Student finds success in life after foster care

James Lott
The Oxford Eagle

According to a study done by the U.S. Department of Health and Human Services, more than 500,000 children are either in or waiting to be placed in foster care.

Angela Payne, 22, a senior from Guntersville, Alabama, was placed in foster care as an infant.

“I don’t remember a lot,” she said. “I was 6 months old when I went into foster care. My brother and I were found by a couple in a hotel, and the police came and put us in the (foster care) system. Our parents just left us there by ourselves.”

The process of going from foster care to adoption took almost 10 years of her life.

“I had gone into a home where there were a lot of kids coming and going,” Payne said. “My adoptive parents waited until I was in first grade to go through the adoption process. We had to go back to Tennessee from Alabama and go through that Tennessee foster care procedures. It was a long process, but at the end, I was theirs.”

Throughout the course of her foster care, Payne became friends with many who went through the system.

“For a lot of time afterwards, my adopted mom would still do foster care, and we still had a lot of kids come in and out of the house,” Payne said.

For Payne and her brother Chris, who had special needs during his childhood, it was a struggle to be separated, but they have since been able to connect through social media.

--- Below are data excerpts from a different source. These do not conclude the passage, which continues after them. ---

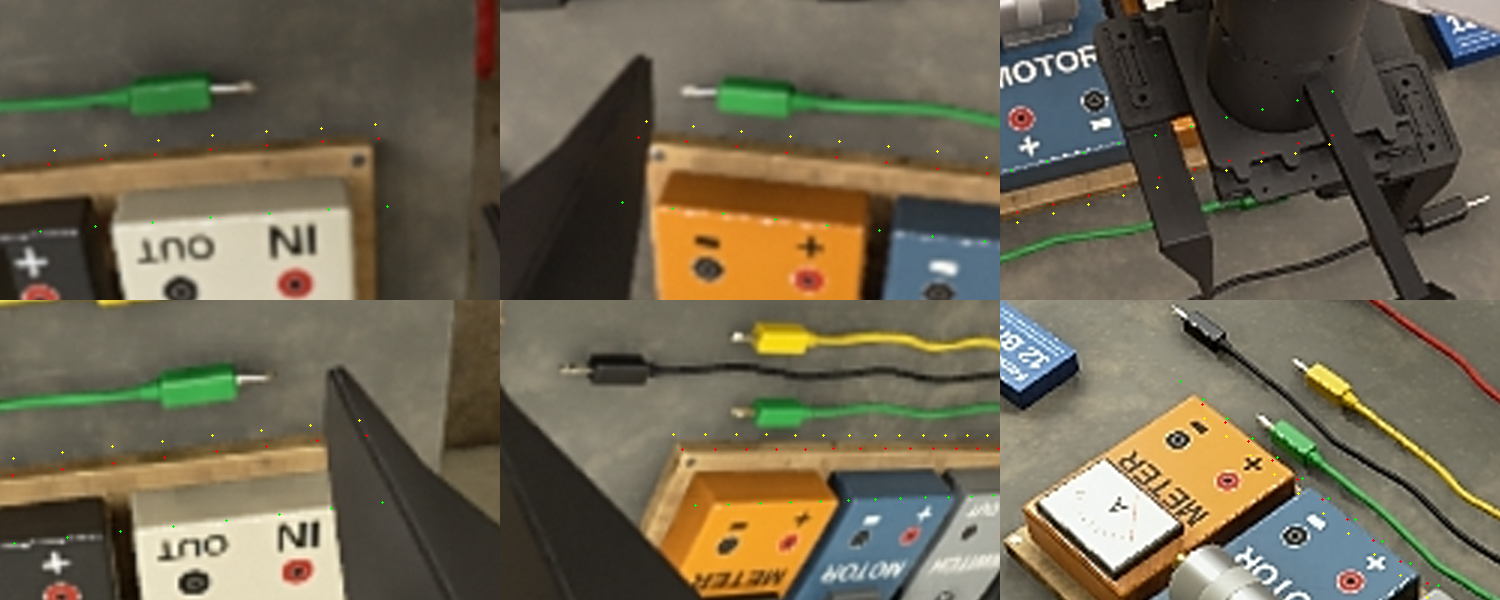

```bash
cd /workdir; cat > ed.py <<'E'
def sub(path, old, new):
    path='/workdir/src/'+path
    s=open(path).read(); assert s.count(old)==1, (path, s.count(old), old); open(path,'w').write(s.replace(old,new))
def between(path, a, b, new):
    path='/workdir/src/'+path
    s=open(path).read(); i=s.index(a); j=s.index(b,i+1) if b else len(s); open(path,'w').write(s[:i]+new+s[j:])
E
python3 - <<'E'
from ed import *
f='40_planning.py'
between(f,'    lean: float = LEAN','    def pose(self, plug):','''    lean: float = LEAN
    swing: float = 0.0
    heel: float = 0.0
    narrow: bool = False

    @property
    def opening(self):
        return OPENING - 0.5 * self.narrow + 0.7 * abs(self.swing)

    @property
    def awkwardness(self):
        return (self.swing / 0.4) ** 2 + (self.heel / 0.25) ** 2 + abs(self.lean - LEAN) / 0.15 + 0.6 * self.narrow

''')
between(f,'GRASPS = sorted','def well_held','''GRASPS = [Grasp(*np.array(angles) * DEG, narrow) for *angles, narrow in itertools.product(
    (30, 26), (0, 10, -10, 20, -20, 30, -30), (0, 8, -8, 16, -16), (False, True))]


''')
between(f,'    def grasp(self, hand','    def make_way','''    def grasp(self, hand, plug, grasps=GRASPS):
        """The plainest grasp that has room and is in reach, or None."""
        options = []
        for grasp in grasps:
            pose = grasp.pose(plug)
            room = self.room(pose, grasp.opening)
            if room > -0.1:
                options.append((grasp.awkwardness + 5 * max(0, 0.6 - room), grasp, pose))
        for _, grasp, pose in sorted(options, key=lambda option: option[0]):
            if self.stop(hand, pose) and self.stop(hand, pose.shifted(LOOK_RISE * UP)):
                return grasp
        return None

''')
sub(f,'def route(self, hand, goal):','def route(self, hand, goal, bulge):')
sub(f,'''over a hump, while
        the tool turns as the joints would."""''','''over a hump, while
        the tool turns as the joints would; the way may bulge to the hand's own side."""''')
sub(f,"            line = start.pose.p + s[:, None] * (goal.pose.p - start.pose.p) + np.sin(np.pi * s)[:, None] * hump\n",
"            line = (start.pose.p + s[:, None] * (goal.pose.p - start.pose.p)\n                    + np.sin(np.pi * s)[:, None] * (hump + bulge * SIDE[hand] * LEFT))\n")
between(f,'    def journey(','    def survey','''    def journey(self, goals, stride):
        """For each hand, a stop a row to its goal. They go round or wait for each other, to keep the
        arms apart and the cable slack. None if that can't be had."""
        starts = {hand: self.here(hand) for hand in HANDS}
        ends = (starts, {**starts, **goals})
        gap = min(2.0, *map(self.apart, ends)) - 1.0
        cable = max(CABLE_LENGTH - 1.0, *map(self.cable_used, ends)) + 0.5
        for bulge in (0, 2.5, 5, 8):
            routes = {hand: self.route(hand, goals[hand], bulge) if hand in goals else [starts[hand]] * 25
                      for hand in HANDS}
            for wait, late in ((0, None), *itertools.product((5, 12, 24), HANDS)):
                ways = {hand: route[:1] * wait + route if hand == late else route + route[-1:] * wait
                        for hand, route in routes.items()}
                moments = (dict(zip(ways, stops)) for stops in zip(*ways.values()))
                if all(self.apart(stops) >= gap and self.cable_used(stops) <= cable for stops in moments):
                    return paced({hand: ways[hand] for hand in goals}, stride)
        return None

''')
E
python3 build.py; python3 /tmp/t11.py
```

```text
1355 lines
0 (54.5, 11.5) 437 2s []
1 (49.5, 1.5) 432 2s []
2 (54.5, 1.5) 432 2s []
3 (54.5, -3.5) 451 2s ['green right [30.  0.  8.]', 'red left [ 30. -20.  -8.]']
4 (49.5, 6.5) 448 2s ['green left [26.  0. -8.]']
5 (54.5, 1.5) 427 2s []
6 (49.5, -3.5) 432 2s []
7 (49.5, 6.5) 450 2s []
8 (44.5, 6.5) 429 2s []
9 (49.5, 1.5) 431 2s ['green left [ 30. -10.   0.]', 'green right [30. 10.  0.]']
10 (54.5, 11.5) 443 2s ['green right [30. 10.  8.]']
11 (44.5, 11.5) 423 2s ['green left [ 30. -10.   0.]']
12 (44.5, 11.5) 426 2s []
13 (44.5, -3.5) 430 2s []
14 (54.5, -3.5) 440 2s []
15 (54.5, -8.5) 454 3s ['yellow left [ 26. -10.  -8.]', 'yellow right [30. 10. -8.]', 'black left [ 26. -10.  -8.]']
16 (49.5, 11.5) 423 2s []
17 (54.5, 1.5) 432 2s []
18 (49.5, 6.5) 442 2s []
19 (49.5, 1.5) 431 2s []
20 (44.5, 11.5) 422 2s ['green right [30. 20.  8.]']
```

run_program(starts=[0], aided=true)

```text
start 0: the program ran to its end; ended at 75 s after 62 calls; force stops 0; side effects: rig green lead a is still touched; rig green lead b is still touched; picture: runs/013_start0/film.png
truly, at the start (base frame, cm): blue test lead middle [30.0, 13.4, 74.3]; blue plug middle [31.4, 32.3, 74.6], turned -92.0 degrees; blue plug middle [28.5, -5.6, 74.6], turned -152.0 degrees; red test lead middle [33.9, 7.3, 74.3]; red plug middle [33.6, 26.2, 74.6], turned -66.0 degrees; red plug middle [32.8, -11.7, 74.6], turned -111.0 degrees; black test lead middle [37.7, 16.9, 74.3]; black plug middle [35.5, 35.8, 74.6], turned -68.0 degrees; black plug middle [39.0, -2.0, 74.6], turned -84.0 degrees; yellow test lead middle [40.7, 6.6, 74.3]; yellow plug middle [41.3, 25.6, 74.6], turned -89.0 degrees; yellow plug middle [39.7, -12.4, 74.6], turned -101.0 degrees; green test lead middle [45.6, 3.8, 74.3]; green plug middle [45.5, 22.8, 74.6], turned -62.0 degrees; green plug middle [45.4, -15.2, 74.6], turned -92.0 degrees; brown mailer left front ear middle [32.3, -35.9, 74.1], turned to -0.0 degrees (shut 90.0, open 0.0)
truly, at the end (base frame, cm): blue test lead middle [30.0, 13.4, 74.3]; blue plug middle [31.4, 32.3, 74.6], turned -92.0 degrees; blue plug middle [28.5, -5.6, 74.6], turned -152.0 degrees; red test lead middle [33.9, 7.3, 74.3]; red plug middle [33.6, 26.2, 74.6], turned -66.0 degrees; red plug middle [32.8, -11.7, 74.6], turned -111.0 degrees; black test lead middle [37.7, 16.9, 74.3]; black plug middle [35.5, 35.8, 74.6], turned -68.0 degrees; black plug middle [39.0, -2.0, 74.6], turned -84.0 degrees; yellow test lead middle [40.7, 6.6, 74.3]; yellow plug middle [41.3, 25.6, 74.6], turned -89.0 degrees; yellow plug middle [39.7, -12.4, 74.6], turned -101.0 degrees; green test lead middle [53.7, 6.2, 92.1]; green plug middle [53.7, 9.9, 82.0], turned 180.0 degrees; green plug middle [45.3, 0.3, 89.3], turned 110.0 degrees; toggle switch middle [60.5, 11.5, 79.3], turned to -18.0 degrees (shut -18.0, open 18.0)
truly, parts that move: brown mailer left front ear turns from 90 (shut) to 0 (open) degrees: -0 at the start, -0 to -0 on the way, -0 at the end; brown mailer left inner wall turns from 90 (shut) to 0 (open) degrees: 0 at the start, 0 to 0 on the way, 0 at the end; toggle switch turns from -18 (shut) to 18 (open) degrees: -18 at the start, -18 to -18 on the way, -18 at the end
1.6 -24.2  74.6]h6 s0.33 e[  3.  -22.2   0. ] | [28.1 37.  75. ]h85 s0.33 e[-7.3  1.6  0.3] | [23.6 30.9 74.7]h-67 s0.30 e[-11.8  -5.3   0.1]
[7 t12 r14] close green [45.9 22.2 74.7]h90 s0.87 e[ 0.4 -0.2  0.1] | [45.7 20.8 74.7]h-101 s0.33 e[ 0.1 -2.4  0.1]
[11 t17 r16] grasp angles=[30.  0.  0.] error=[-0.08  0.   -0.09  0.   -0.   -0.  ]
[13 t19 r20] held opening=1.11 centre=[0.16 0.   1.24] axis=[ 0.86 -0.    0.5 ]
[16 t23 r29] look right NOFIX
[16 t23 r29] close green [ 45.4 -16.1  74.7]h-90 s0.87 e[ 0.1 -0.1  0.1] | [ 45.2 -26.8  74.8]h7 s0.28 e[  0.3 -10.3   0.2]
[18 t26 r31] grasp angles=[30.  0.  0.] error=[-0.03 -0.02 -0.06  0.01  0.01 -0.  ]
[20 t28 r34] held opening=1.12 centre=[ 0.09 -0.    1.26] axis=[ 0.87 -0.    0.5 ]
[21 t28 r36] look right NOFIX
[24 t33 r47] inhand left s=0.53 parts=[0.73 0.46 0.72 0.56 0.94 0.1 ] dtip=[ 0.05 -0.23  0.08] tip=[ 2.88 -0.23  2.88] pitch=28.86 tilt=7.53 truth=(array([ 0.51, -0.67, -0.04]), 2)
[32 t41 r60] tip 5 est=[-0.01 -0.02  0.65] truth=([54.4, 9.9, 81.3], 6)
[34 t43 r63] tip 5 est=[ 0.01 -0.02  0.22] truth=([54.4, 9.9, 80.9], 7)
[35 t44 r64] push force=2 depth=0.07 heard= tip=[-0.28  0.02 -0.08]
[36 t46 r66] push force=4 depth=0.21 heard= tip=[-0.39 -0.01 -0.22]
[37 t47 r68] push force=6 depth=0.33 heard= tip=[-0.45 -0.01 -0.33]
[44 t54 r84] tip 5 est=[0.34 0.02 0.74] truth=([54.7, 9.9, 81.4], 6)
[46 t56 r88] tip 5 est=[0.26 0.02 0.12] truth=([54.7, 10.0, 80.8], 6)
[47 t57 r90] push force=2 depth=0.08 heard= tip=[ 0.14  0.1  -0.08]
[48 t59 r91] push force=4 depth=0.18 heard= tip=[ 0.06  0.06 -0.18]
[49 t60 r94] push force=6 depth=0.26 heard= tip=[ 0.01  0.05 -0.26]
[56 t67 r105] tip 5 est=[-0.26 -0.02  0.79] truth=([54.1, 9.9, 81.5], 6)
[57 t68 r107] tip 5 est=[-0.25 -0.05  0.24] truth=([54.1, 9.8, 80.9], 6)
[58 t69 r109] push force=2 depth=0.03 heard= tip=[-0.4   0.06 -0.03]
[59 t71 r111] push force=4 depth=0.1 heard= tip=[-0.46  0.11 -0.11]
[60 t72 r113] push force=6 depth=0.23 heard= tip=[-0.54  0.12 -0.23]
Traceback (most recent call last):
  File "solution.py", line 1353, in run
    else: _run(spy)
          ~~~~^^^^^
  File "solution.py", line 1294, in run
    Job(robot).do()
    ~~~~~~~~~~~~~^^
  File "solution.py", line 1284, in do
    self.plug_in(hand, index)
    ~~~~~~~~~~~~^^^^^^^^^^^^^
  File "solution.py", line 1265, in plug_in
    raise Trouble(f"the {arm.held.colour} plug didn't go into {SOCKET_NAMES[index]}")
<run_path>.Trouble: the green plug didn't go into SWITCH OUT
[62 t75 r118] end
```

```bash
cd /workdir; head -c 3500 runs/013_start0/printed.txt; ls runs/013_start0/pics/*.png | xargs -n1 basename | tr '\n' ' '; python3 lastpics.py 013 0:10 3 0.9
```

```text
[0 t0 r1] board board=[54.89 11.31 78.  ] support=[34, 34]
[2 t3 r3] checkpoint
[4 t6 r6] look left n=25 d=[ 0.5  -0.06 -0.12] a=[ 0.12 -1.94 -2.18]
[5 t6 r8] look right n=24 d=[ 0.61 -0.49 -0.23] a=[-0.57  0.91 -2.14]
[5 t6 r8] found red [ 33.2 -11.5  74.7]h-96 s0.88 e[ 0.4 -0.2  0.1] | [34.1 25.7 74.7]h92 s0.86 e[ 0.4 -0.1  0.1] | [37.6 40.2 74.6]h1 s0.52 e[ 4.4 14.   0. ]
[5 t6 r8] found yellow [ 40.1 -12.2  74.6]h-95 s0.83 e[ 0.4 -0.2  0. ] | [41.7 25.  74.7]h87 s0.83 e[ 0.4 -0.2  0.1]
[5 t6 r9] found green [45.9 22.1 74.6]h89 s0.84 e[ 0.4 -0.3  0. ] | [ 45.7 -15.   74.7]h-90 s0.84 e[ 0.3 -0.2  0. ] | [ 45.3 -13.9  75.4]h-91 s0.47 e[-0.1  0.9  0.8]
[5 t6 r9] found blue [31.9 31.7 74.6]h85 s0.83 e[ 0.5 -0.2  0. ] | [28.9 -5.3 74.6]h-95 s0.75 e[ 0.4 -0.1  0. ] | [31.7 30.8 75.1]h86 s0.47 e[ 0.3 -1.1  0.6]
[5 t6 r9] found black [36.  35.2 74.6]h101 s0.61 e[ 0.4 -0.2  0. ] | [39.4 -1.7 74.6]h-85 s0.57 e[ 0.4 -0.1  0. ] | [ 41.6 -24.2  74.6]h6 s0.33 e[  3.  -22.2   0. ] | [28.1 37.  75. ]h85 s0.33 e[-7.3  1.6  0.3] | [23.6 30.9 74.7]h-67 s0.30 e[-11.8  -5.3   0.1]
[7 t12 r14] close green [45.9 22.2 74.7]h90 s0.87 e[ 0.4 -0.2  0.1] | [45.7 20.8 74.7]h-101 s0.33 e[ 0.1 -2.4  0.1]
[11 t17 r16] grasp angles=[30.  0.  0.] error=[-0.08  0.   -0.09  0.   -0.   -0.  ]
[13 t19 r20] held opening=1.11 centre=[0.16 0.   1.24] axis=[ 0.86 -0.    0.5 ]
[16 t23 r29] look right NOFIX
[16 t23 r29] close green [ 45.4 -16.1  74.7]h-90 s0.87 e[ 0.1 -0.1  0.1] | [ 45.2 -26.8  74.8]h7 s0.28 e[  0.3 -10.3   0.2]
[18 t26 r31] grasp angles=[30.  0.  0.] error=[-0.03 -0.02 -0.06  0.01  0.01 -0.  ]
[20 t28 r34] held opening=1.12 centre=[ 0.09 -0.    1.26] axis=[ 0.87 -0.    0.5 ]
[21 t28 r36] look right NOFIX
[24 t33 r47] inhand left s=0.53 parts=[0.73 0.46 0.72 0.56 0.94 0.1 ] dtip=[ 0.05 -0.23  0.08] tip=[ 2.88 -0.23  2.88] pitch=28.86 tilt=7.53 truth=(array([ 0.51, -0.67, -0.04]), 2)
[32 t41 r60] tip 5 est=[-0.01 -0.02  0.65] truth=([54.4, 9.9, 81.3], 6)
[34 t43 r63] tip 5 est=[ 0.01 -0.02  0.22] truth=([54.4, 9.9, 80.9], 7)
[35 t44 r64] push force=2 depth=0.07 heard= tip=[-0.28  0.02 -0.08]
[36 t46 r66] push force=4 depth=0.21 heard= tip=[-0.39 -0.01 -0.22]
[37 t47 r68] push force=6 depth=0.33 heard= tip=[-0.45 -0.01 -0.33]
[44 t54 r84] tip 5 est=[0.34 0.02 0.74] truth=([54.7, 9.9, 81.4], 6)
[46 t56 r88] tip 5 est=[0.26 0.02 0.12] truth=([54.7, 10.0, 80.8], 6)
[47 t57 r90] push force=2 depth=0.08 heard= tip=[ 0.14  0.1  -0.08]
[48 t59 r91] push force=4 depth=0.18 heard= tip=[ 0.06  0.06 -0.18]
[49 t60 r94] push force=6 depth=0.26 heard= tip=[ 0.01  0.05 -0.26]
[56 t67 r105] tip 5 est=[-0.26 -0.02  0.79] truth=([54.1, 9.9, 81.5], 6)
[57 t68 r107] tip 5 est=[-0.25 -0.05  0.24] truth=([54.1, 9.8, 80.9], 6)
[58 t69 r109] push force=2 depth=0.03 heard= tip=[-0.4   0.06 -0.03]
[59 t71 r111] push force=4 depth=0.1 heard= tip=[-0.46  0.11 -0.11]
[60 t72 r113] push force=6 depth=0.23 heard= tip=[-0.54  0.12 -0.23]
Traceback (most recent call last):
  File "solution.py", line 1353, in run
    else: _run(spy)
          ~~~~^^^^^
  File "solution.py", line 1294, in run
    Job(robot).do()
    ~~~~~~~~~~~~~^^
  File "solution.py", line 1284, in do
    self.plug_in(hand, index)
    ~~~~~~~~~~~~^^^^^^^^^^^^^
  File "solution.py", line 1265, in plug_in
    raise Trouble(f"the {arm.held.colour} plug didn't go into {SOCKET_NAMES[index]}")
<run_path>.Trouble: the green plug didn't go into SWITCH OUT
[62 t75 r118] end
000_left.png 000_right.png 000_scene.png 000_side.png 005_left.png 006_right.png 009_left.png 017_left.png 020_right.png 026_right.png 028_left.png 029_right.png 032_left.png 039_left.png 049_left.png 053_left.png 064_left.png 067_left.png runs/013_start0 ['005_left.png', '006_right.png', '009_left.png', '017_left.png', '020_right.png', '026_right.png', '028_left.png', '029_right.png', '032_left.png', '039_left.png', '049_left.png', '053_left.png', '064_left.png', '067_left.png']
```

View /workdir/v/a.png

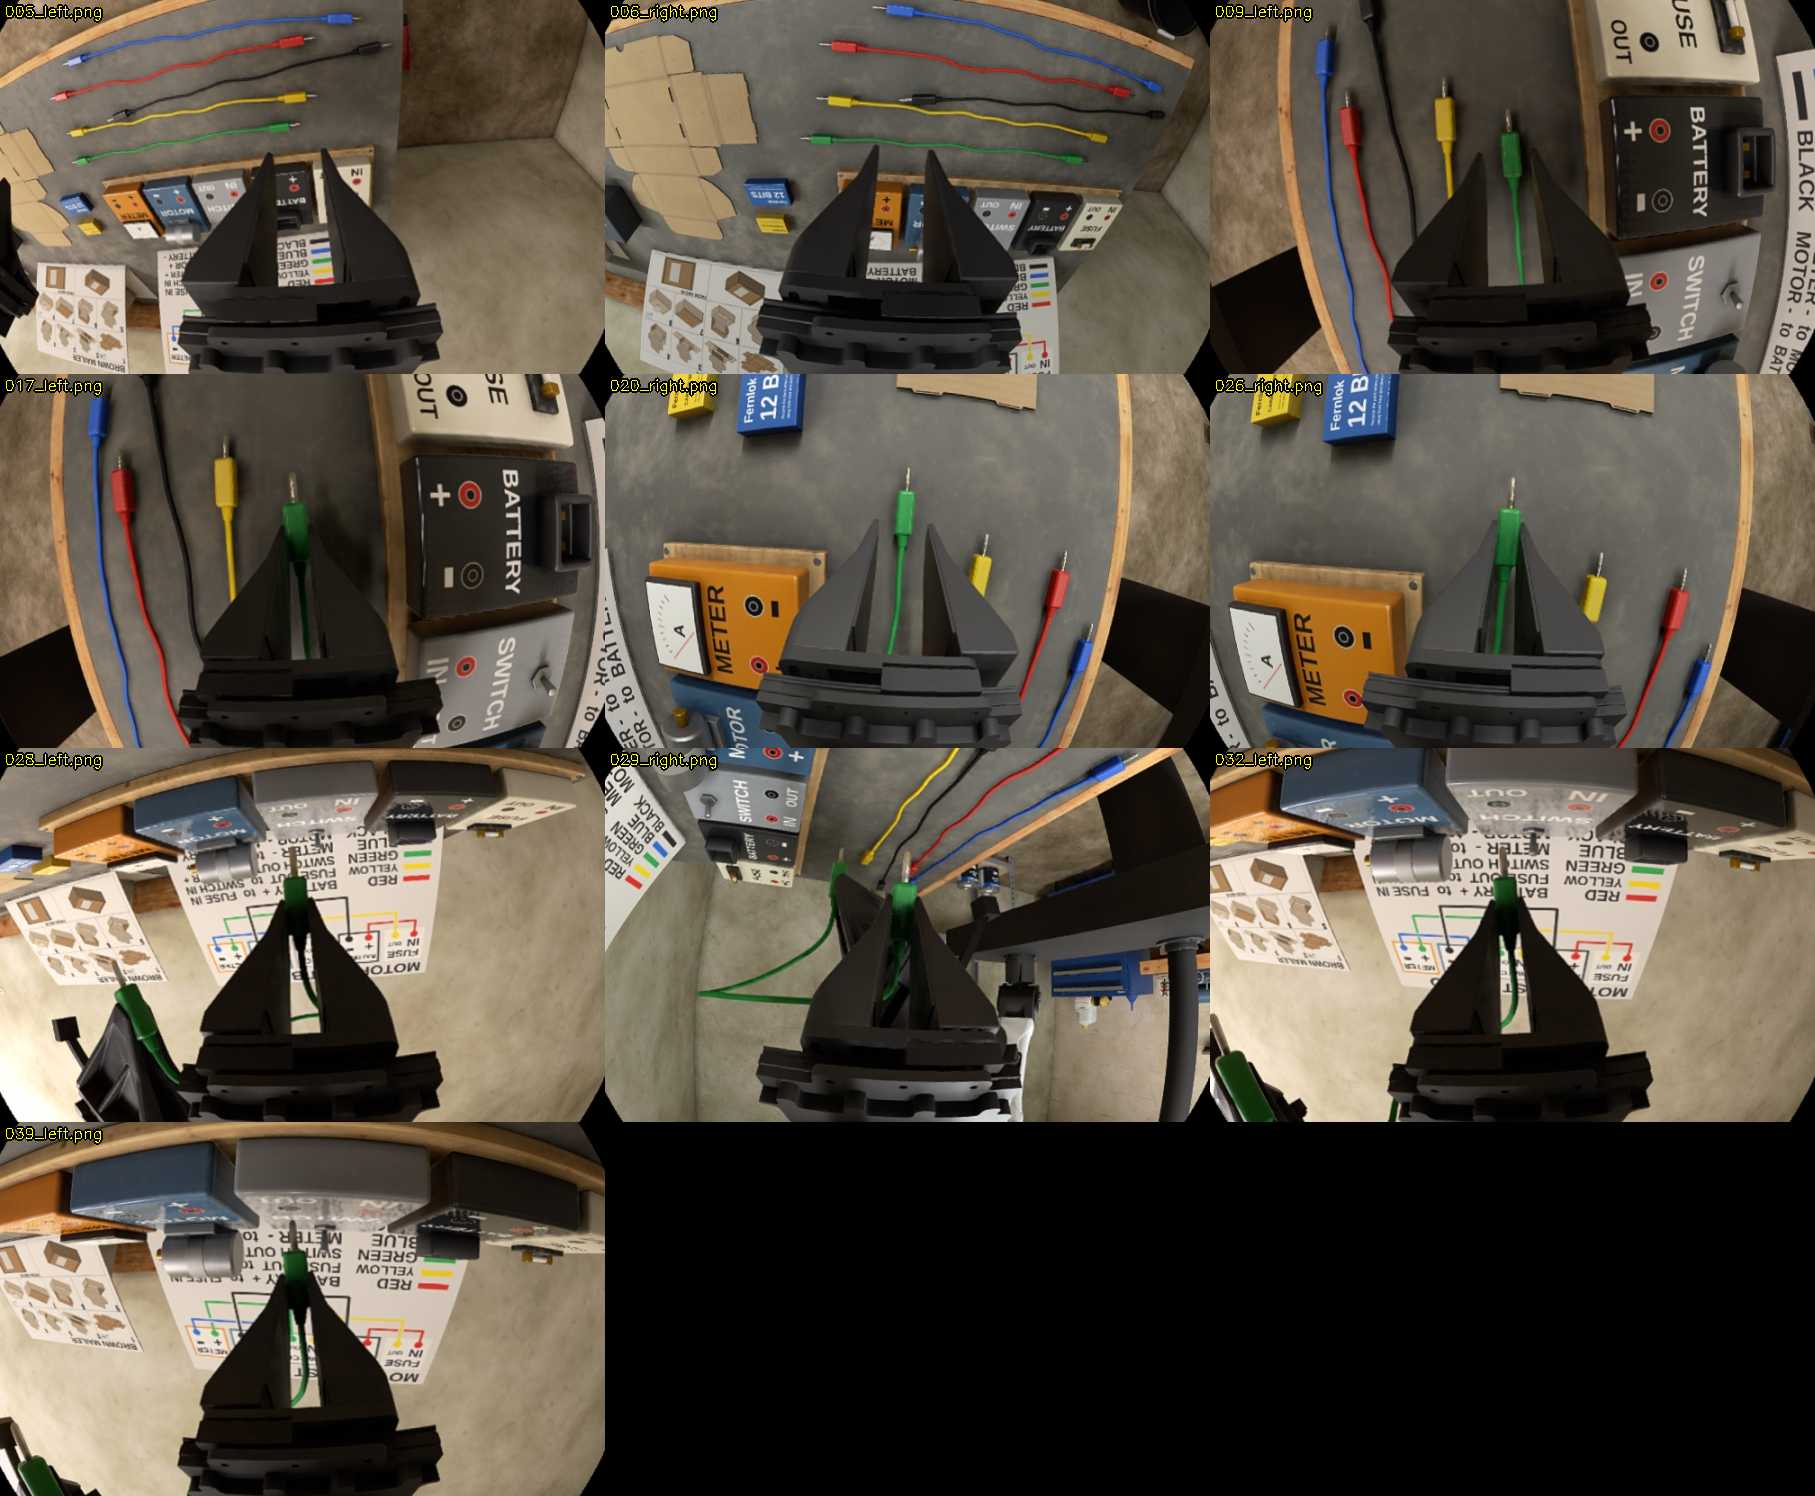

“My adopted mom was not trained in what he needed, so he had to go to a different family,” Payne said. “But when I was in 10th grade, we found each other on Facebook, and I talk to him almost every day. He currently lives in Nashville and just finished massage therapy school.”

Payne, who has been at Ole Miss since August 2011, almost didn’t attend Ole Miss.

“My mom started doing research for my psychology and political science majors, and she found out that Ole Miss was among the top schools,” Payne said.

“She told me I needed to do a campus visit and give it a shot. I begrudgingly came, but when I stepped onto campus, I knew this was where I was supposed to be. I just had a feeling of (home) that I never felt at other schools.”

Payne has been involved with Sigma Phi Lambda, a Christian sorority. She has formed numerous friendships with sorority sisters.

Rachael McDuffey, 19, from Vestavia Hills, Alabama, has formed a strong relationship with Payne.

“I’ve known Angela for a little over a year now,” she said. “I thought she was hilarious because there is never a moment where she is not laughing or making someone laugh about something. She has always been a person that I have wanted to get to know, so I just stuck around with her.”

Even though McDuffey was never in foster care, she has always considered the thoughts of being involved with it.

“My mom has always talked about wanting another child, but she never really considered looking into foster care,” McDuffey said. “I think the foster system is great. I would be scared that I would have to give up the foster child, but I would do it if I was guaranteed to keep the child.”

Though McDuffey doesn’t know the whole story, she understands that some things don’t have to be talked about.

“Everyone has a thing that they guard, and I feel like for her, it is one of those things,” she said. “It can be painful to talk about.”

While they have only known each other for a short amount of time, McDuffey can tell that the foster care system has made Payne stronger in life.

“I can’t imagine what being in foster care would be like,” McDuffey said. “I think it is part of what makes her a strong person today. She can pretty much handle whatever comes her way.”

Despite her past in foster care, Payne has become a success story with a strong family to reach out to, and she is reaching the goals that she has set in life.

“I graduate in May with two bachelor’s degrees in psychology and political science,” Payne said. “I am planning on moving back to Alabama to work on foreign policy and one day run for Senate.”

Payne also has a message for those involved in foster care.

“Always treat people with respect, and don’t sell yourself short in life,” she said. “Never make yourself a self-fulfilling prophecy in a negative way.”